First, completely one-handed work should be accommodated. Second, no lifting more than ten pounds, no bending, and alternating sitting and standing as needed for those with back problems is a common restriction. Third, forward flexion or abduction more than 45 degrees and no lifting more than ten pounds for the shoulder are frequent restrictions. Lastly, no highly repetitive work is sometimes needed. Less frequently, but usually more easily accommodated are completely seated tasks for lower extremity problems, knee sprains and ankle sprains. If these restrictions can be accommodated, an employer can accommodate almost anybody.

Implementation of a Medical Ergonomics Program - The Results

With about the same number of injuries (occupational versus nonoccupational), the number of days the workers are off of work is about 16 percent as many days for the occupational in comparison with the nonoccupational problems. These results are the opposite of the results previously and widely reported. There is no management of the nonoccupational problems. Nevertheless, it is clear that managing the occupational injuries with application of and accommodation of restrictions has resulted in a marked improvement.

After implementation, the number of employees on lost time is typically one or two at any time. Previously there were approximately a dozen. Only at the end of a three year period of time did these results become somewhat less impressive. The primary reasons for that dealt with running out of work because of orders slowing down and the slow down in production.
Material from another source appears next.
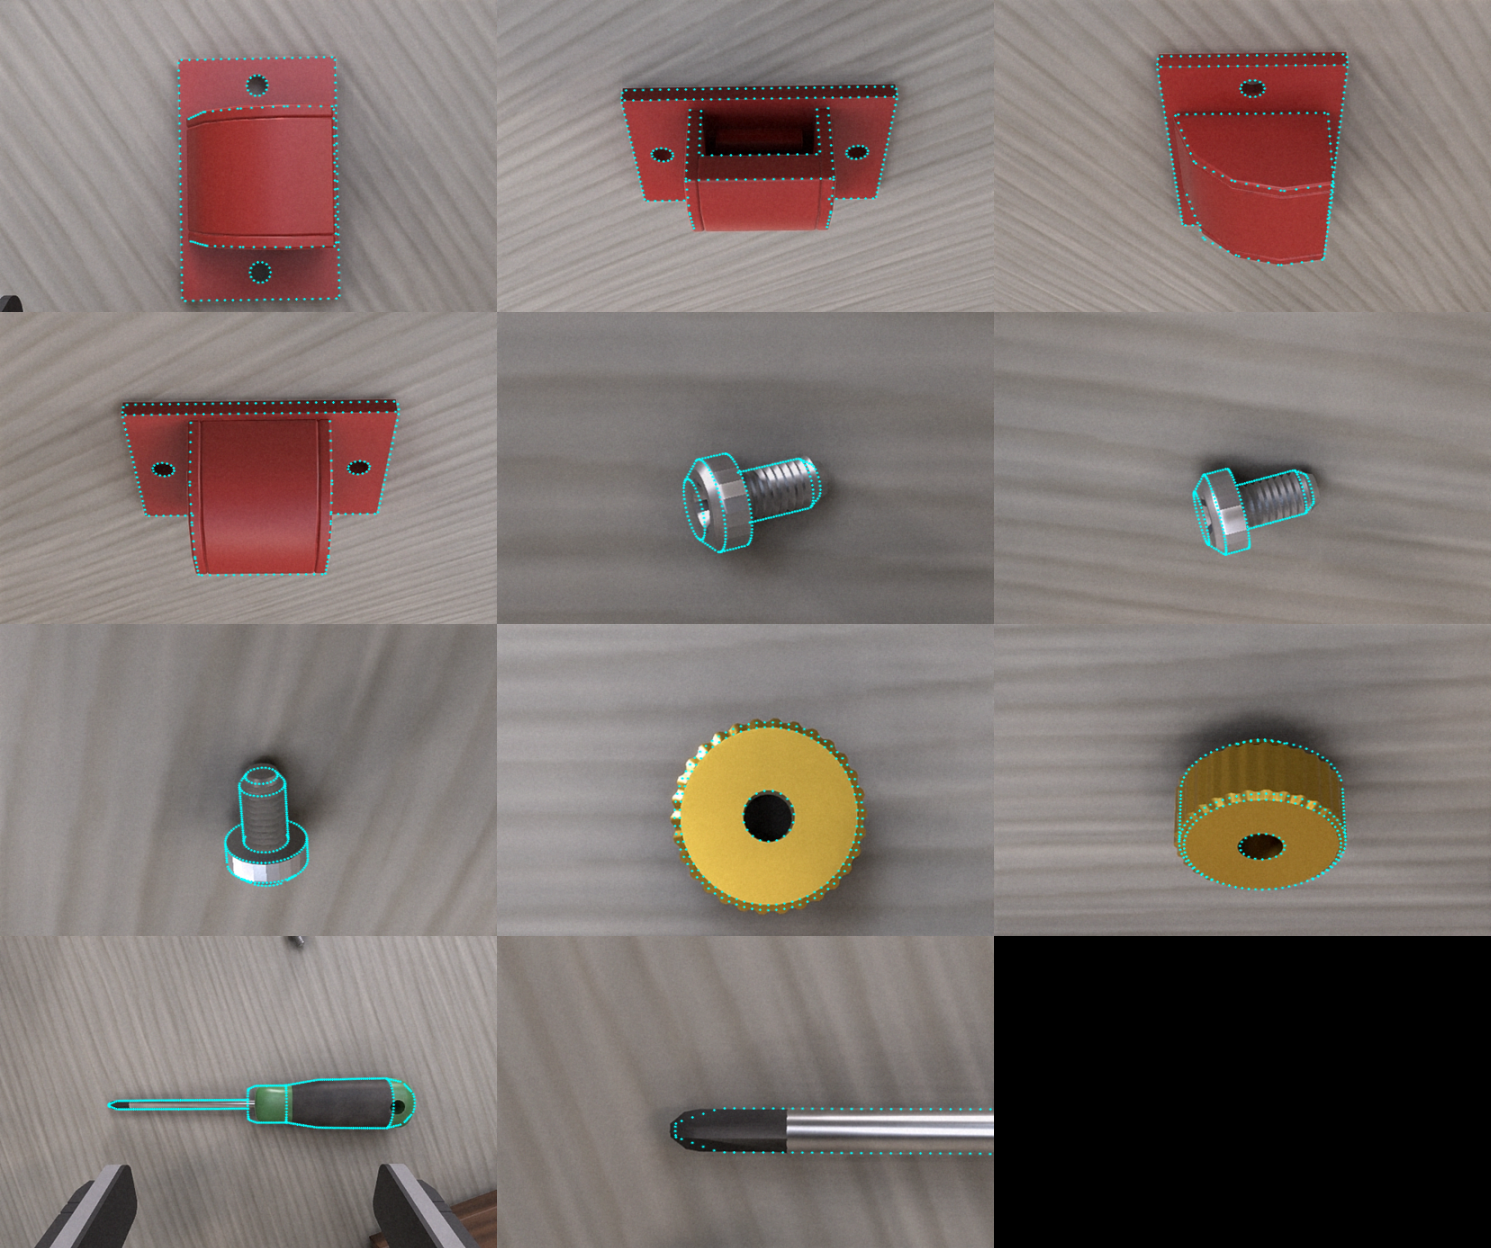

Light duty is light duty, largely as a spinoff of the main manufacturing processes. Workers work on the main manufacturing processes until they run out of that type of work. At such time, they too begin to do some of the light duty jobs and these are no longer available for the accommodation of injured workers.

Likewise, workers' compensation costs, medical plus indemnity, from 1993 to 1996, fell from three-quarters of a million dollars annually, down to about a quarter million. Why did it go up in late 1996? It went up again because of lack of accommodation of light duty due to the aforementioned problem.

Conclusions

The impacts of a medical ergonomics program include a marked reduction in lost time and a marked reduction in workers' compensation costs. The patients are basically very happy, in part because they do recognize that we know a lot about these disorders and how to treat them. The usual relationship of occupational lost time for back problems being greater than nonoccupational lost time has been completely inverted.

Lastly, it is suspected that there was little, if any, impact on total numbers of neuromusculoskeletal disorders. Encouraging early reporting is likely to augment numbers. Alternating accurately recording the inciting event information may lower the numbers. Regardless, the concentration cannot be on numbers of people recorded on the OSHA 200 log. The attention should be directed toward severity of cases, impairment, and disability; cost issues are a reasonable index of such a problem.